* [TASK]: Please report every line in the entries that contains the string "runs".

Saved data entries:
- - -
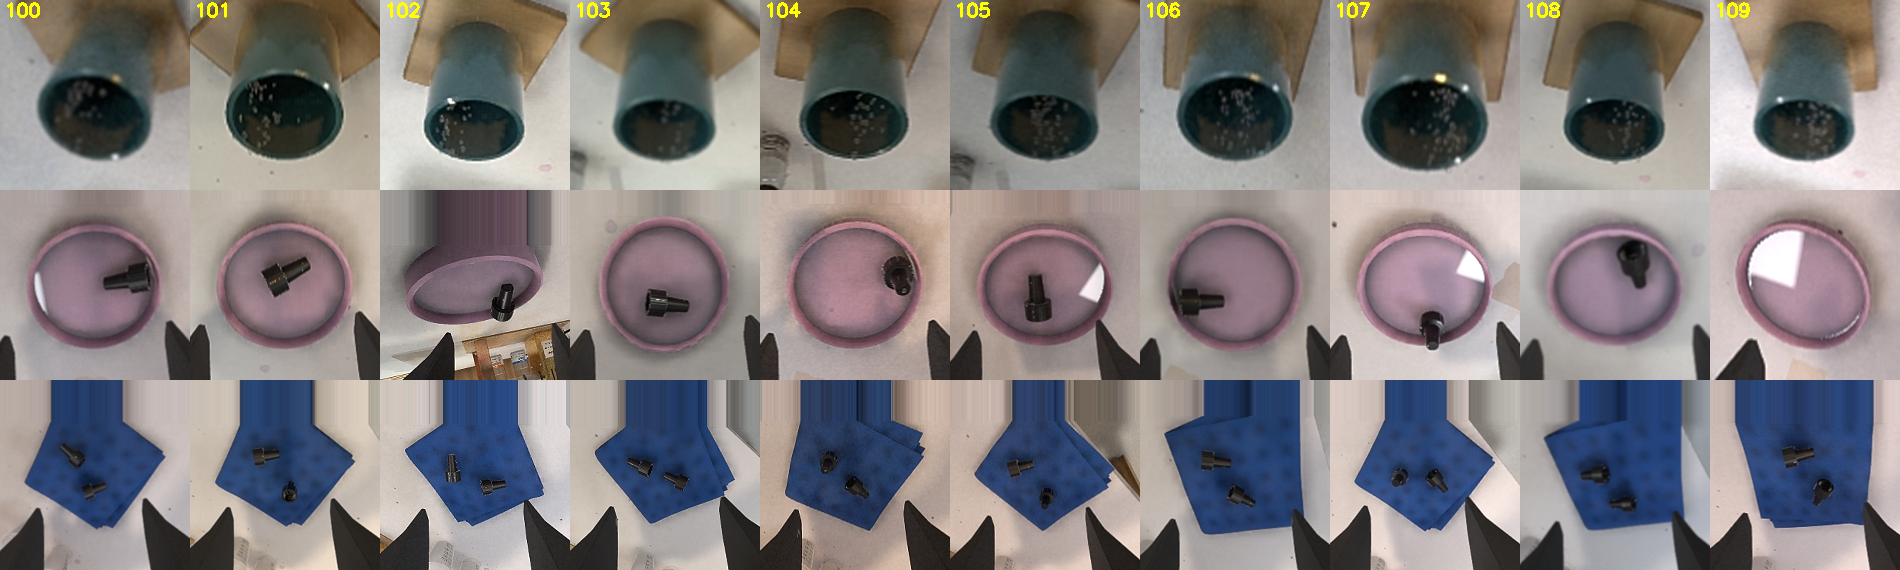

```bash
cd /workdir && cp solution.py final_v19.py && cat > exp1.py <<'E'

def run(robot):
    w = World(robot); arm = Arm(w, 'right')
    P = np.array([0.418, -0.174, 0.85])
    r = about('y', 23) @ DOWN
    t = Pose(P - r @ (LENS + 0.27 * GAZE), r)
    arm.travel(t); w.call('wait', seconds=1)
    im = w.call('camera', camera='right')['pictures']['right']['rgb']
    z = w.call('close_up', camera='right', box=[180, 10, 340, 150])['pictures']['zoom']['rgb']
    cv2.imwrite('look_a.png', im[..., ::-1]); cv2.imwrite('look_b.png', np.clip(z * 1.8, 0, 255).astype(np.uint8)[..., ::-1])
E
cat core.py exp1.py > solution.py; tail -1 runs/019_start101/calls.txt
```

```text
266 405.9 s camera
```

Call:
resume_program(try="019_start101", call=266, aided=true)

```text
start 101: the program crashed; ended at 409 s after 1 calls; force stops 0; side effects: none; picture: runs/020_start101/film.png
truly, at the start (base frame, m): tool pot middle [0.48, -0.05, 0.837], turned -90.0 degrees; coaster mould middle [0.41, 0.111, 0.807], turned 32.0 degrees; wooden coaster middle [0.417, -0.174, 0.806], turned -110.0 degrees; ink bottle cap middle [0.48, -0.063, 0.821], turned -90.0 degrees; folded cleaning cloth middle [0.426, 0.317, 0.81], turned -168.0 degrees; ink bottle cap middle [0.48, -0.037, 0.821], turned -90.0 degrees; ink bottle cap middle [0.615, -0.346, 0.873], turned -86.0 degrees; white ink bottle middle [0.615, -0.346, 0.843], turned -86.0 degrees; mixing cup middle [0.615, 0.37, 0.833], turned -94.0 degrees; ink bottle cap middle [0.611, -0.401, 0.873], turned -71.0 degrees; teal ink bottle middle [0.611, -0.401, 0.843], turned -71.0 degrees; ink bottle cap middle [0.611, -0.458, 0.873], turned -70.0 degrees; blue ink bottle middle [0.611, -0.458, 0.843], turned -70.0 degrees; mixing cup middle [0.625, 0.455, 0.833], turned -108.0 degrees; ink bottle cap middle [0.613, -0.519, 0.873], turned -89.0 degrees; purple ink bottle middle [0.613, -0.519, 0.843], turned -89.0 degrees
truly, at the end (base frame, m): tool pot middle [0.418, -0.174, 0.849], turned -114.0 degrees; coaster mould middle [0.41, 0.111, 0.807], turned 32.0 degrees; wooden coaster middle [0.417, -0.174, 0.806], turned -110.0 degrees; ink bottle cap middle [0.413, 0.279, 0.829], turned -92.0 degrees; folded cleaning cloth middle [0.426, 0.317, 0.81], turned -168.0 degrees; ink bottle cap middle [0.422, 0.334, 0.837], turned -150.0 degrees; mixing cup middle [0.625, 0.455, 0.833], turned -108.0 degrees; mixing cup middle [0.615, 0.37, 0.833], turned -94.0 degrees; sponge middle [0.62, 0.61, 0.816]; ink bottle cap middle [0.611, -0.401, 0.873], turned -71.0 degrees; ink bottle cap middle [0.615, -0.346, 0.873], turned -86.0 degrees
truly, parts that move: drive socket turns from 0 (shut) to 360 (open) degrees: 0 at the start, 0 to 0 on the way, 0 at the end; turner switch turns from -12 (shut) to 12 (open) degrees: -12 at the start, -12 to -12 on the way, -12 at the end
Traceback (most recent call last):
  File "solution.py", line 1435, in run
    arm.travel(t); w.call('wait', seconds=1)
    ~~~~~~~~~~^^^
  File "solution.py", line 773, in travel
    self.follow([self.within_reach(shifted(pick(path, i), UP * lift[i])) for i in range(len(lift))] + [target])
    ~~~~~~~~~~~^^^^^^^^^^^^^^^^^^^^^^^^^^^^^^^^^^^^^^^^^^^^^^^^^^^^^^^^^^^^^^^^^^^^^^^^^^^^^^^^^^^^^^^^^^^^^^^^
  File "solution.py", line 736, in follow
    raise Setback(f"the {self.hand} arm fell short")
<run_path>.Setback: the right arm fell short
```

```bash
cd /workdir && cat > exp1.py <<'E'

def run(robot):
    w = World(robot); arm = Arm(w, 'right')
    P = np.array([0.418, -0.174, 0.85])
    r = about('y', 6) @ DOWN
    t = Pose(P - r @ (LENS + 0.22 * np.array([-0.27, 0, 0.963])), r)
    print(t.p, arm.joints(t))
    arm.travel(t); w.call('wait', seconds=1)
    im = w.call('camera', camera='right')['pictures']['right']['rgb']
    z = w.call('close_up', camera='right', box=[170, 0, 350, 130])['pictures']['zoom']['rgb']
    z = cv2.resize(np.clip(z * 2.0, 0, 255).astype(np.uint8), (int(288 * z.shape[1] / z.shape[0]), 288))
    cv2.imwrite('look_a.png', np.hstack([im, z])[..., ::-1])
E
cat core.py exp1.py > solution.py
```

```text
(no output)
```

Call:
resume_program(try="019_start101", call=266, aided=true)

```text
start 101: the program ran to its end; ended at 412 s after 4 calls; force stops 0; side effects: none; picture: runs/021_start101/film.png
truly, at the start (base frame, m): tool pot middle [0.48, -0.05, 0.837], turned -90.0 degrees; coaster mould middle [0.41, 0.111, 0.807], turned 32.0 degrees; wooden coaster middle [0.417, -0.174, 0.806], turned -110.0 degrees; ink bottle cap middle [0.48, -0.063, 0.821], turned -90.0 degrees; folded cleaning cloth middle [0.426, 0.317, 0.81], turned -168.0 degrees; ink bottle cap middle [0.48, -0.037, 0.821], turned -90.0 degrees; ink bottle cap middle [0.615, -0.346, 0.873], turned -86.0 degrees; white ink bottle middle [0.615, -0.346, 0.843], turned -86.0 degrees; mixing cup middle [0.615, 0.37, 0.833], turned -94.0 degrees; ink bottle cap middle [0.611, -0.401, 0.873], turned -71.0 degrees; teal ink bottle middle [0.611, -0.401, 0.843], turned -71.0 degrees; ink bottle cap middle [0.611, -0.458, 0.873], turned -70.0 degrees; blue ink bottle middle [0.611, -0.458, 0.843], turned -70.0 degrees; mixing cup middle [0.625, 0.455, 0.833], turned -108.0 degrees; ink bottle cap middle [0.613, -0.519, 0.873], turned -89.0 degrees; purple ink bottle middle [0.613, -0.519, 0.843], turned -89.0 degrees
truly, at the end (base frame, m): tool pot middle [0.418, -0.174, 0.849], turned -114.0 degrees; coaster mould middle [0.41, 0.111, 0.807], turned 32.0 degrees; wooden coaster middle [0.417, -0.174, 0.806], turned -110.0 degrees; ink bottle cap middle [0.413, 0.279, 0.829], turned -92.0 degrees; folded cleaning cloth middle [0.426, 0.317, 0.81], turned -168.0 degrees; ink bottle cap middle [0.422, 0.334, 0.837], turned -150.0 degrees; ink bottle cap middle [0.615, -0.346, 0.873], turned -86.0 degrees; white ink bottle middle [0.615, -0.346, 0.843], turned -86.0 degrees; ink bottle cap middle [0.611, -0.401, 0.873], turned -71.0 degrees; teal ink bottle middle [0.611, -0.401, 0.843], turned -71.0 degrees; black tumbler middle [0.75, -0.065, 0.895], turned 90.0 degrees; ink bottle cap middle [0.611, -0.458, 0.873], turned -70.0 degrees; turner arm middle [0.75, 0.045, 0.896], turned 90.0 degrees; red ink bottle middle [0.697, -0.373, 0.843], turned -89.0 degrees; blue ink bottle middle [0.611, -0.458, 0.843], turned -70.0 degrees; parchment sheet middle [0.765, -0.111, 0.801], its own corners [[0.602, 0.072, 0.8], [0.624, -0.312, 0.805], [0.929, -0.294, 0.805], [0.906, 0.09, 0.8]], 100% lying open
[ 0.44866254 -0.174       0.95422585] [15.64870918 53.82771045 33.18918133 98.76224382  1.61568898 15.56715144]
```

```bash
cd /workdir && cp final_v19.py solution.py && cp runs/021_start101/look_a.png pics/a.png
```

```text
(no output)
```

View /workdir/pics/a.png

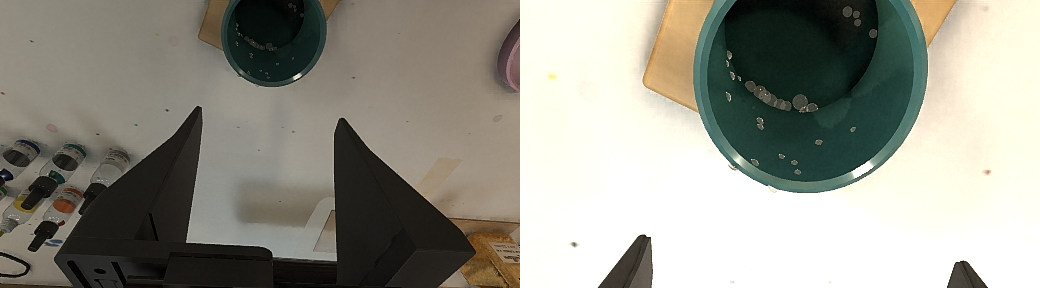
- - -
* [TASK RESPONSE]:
cat core.py exp1.py > solution.py; tail -1 runs/019_start101/calls.txt
start 101: the program crashed; ended at 409 s after 1 calls; force stops 0; side effects: none; picture: runs/020_start101/film.png
start 101: the program ran to its end; ended at 412 s after 4 calls; force stops 0; side effects: none; picture: runs/021_start101/film.png
cd /workdir && cp final_v19.py solution.py && cp runs/021_start101/look_a.png pics/a.png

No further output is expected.